What of the rash of groups opening up in the company’s northern heartland?
Marcello is sceptical that all will succeed. “Once you have private equity money it’s like playing monopoly. We see some of the sites they are picking and think ‘who’s advised you in the city on that?’. Some haven’t done their research properly and will get their fingers burnt.”
The future shape of the business
As to the pace of expansion in London the pair aren’t willing to put forward any estimates. “We’re still a family business so we won’t say we will open 10 sites in the next three years. It’s our own money and we’re careful with it. If a site feels right we’ll move on it and we’re happy to keep going like that for the time being.”
This might change in the future Marcello admits, depending on what the next few years bring: “We might separate Cicchetti from the business and seek funding to grow it faster.”
Next year will also likely see the company make its first permanent move away from Italian with the development of the Feast pop-up restaurant it launched in November opposite Manchester’s San Carlo. The 75-cover winter project is a collaboration with former The Mark Addy chef Robert Owen Brown serving ‘sophisticated and seasonal comfort food’. Dishes are British and include menu items such as plum and rum tobacco smoked Cheshire venison carpaccio; scallops with celeriac mash and Bury black pudding; claret braised Forest of Dean wild boar, Chorlton chorizo and horseradish dumplings; and baked alaska with Christmas pudding ice cream.
Unlike the other restaurants in the group, it’s not branded San Carlo, “but essentially everybody knows it’s us,” says Marcello.
Once the pop-up is over, there are plans to create a permanent restaurant in the space, which will retain the British angle. “We’ll do something different that doesn’t cannibalise the other restaurants.”
Another factor that will decide in which direction the company moves in the coming years is Carlo himself.

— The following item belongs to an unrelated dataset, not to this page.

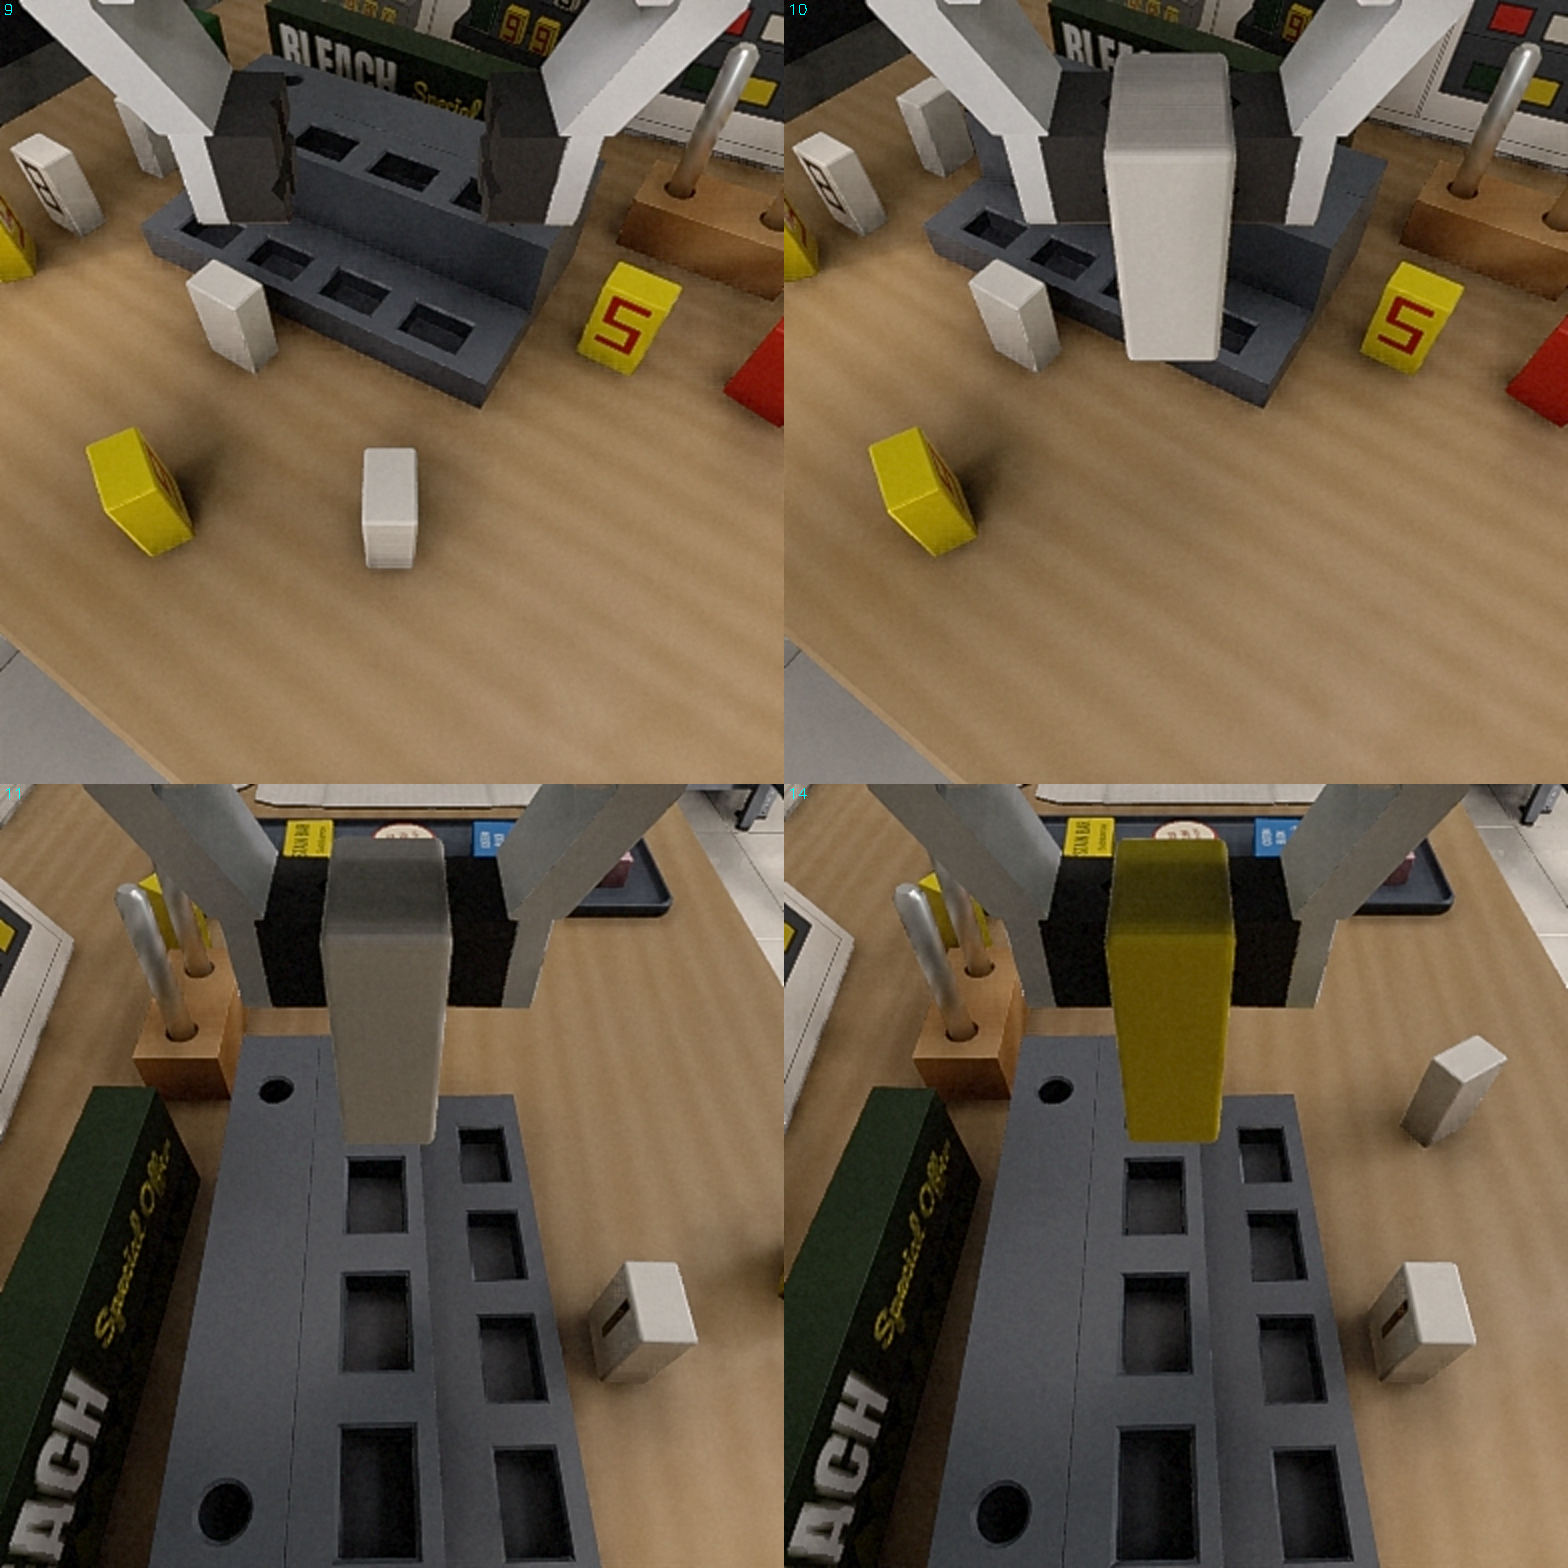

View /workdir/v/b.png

While Marcello says he’d like to push the brand into more far flung UK locations his father, who still visits every restaurant each week, wants the focus to be on city centres within easy reach. And it is Carlo who casts the deciding vote.
“If he retired tomorrow we would expand into areas he would never go to,” says
Marcello, with Edinburgh and Newcastle locations under consideration. “Until then we will open where he can get to. We are restricted by that. Things might be a little more relaxed, too,” he adds with a glint in his eye. And will Carlo ever retire? “No,” he says, mirroring the expression. “I’ll retire when I go.”
There’s a feeling that some of the restaurant menus might become more streamlined should Marcello have total control. The flagship Manchester site has a menu “as big as the bible” according to Carlo, purely because he can’t bring himself to take any dishes off the menu and is continually adding new ones. Not only that, he expects new dishes to come on almost immediately, with his phone calls to his restaurants of a morning demanding a particular new dish be put on for lunch that day the stuff of legend. And yet you can’t argue with his approach. Manchester routinely takes £170,000 a week and on a match day it can do £50,000.
When Carlo eventually does retire, he’ll leave behind a business still very much family led. His daughter Sasha oversees marketing for the company and his younger son Alessandro runs Fumo in Manchester. Although one suspects this won’t mark the end of the gentle family disagreements. “When I get to my father’s age I’ll be just the same as him,” says
Marcello. Like father, like son, after all.